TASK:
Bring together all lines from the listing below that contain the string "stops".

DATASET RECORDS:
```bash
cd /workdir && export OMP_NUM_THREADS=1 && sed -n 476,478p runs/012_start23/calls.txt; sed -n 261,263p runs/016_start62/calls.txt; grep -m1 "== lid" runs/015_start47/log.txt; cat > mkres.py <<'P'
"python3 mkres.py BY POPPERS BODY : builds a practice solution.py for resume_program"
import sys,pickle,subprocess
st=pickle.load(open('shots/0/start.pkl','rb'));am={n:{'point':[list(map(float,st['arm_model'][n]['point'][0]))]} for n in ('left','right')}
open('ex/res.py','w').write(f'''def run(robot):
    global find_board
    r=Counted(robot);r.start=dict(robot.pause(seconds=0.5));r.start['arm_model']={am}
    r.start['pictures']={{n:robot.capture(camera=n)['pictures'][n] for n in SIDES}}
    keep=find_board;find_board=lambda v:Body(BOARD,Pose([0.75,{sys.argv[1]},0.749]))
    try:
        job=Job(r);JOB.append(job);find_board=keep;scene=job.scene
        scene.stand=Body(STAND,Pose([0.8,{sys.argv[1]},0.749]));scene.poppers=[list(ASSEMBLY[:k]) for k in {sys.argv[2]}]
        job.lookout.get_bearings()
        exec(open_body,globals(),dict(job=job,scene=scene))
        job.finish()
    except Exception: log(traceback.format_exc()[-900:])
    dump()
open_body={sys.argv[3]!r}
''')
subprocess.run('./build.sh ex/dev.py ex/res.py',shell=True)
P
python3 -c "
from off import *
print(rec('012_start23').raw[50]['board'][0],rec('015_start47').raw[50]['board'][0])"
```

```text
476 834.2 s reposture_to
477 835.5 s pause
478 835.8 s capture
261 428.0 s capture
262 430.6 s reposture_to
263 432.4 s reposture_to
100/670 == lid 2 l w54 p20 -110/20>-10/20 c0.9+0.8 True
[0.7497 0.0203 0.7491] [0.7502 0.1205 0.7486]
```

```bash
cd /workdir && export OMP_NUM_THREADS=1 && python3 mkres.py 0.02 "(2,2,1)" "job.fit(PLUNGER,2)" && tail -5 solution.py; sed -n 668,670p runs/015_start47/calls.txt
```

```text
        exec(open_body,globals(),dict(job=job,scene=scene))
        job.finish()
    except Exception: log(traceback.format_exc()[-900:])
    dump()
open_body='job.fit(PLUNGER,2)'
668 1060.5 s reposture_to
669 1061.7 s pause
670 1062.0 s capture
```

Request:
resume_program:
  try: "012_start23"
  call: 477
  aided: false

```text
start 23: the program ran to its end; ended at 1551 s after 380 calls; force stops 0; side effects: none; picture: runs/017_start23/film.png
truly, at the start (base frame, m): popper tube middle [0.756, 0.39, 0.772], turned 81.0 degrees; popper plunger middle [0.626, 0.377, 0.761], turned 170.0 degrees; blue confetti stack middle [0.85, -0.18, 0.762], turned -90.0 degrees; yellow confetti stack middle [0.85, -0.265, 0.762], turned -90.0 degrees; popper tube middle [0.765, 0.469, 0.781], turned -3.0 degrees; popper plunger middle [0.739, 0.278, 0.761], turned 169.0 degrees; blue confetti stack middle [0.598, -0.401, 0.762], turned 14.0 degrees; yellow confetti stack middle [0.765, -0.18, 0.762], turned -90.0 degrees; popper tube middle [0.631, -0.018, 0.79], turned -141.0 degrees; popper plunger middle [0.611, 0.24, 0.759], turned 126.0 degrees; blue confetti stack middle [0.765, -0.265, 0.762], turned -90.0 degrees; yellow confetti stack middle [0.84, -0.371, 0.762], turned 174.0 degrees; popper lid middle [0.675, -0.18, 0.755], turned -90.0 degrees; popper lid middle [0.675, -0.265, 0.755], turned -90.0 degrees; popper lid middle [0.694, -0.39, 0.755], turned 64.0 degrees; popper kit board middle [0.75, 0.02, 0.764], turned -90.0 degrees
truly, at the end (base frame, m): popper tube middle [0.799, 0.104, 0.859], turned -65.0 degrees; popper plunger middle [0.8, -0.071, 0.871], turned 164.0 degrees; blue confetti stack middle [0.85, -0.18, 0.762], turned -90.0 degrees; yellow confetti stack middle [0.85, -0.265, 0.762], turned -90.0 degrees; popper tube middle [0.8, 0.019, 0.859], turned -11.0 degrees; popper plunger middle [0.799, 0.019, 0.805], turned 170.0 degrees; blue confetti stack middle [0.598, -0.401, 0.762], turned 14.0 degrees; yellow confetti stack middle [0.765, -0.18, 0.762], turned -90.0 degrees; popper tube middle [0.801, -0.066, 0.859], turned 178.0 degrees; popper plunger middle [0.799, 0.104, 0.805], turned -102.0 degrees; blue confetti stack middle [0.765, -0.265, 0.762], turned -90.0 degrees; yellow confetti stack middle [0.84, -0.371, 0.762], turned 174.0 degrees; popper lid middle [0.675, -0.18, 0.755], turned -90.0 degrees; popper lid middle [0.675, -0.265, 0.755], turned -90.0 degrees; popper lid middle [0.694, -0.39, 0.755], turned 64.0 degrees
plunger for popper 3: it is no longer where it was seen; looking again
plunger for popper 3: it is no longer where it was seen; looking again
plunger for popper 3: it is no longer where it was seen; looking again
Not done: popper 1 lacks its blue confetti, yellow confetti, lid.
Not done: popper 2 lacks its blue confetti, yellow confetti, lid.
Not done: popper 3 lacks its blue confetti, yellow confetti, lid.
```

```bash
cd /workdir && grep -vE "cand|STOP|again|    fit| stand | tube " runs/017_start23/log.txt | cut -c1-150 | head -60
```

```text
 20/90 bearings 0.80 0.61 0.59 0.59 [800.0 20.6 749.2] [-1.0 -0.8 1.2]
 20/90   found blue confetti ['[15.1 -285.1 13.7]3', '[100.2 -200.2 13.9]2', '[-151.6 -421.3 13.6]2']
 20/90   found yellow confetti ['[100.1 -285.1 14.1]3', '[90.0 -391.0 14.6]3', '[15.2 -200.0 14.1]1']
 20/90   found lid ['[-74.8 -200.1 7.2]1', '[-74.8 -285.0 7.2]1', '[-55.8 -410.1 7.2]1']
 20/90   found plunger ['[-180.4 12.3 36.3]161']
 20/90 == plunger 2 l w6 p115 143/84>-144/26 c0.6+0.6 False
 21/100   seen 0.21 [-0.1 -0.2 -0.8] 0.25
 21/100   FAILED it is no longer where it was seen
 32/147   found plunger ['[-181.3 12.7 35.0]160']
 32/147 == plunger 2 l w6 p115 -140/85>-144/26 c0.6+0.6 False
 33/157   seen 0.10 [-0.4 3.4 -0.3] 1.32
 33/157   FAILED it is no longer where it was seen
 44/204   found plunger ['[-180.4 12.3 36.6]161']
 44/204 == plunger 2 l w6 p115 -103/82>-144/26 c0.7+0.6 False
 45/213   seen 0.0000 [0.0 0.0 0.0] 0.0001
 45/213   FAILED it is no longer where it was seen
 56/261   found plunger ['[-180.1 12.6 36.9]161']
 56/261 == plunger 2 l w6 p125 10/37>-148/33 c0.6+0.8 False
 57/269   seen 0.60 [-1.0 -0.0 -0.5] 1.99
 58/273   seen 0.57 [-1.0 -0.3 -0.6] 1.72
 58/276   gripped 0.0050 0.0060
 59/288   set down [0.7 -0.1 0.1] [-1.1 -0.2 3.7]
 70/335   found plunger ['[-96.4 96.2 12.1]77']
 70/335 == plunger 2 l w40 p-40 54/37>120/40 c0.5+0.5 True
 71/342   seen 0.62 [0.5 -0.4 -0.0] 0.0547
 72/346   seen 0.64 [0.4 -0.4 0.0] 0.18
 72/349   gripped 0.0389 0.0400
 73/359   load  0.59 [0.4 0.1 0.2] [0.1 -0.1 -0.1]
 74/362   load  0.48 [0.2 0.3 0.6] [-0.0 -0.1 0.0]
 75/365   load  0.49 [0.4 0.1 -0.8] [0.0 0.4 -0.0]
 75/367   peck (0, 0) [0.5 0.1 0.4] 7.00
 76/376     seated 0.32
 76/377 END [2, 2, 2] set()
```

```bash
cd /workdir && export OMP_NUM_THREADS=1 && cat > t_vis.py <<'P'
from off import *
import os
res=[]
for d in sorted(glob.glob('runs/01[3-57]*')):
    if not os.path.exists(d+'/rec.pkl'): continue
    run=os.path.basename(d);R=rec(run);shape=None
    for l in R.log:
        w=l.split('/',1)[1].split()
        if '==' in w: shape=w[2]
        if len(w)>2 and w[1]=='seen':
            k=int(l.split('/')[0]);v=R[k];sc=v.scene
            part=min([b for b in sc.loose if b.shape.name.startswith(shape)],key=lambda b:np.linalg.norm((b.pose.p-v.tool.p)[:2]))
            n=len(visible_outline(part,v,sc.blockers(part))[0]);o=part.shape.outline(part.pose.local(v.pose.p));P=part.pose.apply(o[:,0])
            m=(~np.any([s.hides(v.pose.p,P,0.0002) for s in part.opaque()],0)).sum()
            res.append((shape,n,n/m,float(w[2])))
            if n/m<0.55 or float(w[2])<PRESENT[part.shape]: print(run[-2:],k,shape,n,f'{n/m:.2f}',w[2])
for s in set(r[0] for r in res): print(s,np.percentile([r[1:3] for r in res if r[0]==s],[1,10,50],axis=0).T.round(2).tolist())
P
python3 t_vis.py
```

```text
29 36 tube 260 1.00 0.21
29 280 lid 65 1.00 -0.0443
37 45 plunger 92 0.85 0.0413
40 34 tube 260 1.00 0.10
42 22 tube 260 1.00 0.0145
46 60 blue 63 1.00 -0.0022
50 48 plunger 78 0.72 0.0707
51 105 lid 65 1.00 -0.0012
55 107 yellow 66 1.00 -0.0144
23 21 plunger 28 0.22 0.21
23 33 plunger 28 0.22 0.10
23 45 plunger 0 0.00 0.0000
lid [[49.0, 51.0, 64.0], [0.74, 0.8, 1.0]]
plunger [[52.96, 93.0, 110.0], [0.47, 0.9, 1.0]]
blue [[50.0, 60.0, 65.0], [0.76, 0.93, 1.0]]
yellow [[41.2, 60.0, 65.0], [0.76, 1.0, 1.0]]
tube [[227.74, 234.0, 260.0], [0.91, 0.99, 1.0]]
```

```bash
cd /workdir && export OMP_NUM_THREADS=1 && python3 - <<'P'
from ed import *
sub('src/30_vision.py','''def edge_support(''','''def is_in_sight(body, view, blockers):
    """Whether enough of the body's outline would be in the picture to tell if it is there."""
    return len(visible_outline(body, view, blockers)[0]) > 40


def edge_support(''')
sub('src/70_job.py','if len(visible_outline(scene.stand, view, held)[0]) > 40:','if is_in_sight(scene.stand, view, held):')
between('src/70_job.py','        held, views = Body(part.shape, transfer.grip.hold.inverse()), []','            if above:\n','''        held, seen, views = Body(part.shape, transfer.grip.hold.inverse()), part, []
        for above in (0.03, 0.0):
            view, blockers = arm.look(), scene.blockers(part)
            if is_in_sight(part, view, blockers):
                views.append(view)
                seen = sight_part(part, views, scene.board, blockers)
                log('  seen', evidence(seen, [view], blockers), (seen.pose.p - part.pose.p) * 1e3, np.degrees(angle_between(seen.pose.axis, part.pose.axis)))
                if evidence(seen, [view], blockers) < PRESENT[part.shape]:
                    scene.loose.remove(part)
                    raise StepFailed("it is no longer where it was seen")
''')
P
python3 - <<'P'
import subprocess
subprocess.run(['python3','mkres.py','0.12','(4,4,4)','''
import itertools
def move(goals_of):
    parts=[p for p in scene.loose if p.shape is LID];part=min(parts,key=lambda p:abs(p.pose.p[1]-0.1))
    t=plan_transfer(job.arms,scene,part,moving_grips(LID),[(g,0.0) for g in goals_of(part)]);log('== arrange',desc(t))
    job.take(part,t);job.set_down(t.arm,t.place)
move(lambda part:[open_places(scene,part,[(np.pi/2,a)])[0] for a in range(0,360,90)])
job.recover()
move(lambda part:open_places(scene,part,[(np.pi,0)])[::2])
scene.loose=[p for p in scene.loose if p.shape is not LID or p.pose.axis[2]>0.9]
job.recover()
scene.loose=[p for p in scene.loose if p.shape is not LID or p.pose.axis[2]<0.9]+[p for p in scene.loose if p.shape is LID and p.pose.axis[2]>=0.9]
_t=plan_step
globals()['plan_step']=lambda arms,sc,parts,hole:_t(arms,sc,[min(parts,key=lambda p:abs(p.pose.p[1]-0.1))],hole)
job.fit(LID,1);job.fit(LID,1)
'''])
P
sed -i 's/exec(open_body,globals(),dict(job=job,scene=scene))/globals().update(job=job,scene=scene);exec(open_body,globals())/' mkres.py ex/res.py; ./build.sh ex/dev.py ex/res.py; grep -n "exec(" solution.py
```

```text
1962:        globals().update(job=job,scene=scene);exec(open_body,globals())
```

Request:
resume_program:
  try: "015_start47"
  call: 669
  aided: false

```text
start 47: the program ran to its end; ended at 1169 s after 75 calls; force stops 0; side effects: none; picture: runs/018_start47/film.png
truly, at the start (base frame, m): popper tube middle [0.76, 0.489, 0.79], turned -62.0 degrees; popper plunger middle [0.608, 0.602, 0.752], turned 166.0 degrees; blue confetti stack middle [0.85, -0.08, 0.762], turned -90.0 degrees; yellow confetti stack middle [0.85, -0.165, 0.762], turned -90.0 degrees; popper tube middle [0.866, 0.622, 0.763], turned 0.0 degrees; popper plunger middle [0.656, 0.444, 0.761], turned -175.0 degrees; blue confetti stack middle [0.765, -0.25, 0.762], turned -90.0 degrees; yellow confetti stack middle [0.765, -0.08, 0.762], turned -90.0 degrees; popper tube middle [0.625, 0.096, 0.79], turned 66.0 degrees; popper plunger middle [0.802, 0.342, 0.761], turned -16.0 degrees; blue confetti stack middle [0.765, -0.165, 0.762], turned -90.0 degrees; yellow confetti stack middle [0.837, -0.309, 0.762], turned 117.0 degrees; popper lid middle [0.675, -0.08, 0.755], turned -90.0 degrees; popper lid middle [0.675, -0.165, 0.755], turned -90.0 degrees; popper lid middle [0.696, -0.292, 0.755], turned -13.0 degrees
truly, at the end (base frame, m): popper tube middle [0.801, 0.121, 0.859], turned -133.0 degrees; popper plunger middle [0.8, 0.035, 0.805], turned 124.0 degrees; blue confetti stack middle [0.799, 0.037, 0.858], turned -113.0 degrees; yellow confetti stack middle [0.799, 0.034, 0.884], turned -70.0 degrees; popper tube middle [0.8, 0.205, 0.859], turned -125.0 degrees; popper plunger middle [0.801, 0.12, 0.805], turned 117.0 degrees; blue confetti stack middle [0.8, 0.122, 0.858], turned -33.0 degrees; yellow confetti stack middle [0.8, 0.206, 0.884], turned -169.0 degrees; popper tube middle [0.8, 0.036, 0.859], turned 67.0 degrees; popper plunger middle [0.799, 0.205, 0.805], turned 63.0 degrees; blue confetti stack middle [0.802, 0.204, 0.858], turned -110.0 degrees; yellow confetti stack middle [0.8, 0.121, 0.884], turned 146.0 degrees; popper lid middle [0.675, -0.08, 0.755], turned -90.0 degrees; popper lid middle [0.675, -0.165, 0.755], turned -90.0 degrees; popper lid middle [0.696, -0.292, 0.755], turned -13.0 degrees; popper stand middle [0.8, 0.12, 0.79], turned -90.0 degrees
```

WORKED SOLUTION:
start 23: the program ran to its end; ended at 1551 s after 380 calls; force stops 0; side effects: none; picture: runs/017_start23/film.png
start 47: the program ran to its end; ended at 1169 s after 75 calls; force stops 0; side effects: none; picture: runs/018_start47/film.png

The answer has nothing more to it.